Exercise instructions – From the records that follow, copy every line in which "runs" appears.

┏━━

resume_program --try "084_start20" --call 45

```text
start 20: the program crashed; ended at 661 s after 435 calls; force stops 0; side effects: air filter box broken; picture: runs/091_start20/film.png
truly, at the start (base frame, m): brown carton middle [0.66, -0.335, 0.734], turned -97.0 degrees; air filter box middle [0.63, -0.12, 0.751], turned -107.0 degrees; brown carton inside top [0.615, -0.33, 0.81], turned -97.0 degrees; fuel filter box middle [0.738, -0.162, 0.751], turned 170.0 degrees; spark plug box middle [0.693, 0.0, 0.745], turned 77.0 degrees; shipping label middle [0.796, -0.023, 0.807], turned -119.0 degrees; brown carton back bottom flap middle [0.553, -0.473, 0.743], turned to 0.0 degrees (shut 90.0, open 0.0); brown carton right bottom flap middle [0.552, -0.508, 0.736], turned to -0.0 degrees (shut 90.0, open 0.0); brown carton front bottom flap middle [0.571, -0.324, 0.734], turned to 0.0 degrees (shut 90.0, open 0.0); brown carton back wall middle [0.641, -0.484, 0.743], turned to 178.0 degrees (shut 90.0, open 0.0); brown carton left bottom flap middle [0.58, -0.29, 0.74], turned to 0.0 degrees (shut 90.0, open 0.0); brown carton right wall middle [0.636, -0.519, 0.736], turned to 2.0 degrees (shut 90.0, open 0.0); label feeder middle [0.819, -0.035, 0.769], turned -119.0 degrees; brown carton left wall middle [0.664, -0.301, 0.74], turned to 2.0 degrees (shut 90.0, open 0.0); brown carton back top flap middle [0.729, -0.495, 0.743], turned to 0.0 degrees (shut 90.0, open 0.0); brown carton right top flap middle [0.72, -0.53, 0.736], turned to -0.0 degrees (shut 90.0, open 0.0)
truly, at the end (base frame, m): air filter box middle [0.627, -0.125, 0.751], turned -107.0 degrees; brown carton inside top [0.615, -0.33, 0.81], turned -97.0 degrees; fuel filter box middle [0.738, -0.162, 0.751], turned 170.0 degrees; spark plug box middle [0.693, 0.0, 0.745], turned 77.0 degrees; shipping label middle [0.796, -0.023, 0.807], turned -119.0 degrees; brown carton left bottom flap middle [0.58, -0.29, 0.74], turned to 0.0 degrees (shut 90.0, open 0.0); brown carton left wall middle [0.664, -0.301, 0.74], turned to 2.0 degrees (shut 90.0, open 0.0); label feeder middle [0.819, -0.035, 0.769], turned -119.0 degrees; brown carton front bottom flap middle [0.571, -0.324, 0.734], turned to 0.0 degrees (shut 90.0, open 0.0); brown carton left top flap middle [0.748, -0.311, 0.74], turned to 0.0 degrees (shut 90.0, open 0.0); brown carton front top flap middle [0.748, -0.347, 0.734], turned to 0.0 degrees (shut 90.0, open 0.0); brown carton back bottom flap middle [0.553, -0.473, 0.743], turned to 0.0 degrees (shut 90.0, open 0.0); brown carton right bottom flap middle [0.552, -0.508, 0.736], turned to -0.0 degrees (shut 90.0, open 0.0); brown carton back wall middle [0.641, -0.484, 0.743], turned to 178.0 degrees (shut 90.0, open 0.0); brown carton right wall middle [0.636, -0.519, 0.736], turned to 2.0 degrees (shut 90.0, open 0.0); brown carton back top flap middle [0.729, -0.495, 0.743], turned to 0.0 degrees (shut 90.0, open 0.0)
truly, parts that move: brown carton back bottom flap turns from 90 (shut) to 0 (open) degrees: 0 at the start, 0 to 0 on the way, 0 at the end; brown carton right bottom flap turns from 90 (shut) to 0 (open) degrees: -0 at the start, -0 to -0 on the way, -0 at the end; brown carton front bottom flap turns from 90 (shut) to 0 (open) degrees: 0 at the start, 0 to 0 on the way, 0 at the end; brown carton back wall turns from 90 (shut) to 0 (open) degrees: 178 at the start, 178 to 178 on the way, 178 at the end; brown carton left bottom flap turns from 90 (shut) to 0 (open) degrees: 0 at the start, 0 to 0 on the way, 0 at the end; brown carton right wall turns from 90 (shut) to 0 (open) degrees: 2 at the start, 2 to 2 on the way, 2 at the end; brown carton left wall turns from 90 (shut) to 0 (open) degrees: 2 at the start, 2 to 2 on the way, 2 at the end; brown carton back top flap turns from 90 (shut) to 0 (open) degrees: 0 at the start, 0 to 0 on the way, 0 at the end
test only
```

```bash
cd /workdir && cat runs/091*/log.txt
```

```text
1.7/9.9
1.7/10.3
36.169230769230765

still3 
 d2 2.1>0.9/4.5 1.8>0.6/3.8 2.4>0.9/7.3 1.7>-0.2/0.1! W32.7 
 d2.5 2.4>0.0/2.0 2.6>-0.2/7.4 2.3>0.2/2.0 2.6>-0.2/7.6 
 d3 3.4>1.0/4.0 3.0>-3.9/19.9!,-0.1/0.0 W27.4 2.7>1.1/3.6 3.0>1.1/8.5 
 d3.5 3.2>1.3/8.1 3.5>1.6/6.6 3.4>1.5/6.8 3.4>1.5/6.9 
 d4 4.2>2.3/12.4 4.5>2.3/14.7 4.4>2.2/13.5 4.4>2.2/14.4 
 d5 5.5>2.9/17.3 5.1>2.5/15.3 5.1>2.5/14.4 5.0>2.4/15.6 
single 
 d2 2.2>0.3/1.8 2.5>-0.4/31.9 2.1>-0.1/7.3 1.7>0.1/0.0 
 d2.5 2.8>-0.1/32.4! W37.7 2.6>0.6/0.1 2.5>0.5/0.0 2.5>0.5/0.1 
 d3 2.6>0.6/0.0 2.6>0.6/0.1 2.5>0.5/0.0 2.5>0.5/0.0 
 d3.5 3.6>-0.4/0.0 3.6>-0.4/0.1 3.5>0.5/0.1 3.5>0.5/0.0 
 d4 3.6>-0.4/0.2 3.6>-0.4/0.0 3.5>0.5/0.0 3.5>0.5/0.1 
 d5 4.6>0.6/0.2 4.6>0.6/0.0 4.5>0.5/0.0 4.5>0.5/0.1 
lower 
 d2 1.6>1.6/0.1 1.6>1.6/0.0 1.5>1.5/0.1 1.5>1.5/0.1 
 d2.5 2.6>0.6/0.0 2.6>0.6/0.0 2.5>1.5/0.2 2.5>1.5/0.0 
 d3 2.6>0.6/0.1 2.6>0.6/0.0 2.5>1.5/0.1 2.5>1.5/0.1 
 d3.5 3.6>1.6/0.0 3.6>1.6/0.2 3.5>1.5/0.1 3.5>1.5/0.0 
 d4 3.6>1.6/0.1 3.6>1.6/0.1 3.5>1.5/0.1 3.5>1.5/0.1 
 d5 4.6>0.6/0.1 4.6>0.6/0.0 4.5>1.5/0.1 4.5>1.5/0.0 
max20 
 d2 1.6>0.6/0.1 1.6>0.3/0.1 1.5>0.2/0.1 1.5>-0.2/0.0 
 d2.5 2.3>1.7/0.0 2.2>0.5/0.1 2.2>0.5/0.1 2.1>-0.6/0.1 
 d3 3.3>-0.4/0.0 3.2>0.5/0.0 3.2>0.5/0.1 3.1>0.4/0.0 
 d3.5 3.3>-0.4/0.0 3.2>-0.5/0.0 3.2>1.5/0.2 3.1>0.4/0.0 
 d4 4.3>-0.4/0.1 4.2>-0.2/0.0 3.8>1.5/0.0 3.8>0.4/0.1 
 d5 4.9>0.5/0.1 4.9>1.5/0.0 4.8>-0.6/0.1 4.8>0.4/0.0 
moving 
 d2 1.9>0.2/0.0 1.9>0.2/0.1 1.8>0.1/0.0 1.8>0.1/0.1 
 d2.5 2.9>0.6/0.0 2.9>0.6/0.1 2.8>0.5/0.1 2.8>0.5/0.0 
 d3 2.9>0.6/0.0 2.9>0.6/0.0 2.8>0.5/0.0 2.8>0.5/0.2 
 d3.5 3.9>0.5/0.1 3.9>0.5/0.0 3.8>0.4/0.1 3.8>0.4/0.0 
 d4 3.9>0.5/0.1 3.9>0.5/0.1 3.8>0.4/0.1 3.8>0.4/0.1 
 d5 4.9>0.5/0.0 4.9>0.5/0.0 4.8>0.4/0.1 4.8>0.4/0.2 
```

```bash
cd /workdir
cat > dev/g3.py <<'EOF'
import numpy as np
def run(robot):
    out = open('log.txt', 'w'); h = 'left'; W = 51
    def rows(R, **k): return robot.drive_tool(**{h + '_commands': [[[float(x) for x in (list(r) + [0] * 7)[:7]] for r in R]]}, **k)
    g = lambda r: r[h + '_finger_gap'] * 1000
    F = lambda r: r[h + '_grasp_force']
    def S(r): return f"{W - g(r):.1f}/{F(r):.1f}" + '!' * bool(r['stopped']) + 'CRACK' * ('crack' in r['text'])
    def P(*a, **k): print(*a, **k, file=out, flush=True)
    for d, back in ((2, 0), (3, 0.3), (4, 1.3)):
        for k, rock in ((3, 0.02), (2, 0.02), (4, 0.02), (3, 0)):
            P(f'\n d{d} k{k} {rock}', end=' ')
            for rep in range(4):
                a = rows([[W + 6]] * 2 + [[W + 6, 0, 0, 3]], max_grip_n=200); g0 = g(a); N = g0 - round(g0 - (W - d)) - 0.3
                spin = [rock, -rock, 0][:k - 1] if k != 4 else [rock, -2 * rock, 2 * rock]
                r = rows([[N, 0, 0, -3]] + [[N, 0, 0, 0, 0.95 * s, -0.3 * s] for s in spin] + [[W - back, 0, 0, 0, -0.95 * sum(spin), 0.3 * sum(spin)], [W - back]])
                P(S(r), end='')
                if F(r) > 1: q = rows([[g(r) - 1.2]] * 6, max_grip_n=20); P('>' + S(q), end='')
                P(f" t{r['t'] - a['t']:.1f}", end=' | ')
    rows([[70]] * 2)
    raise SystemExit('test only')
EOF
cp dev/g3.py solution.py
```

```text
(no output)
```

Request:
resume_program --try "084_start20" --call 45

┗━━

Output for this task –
start 20: the program crashed; ended at 661 s after 435 calls; force stops 0; side effects: air filter box broken; picture: runs/091_start20/film.png
cd /workdir && cat runs/091*/log.txt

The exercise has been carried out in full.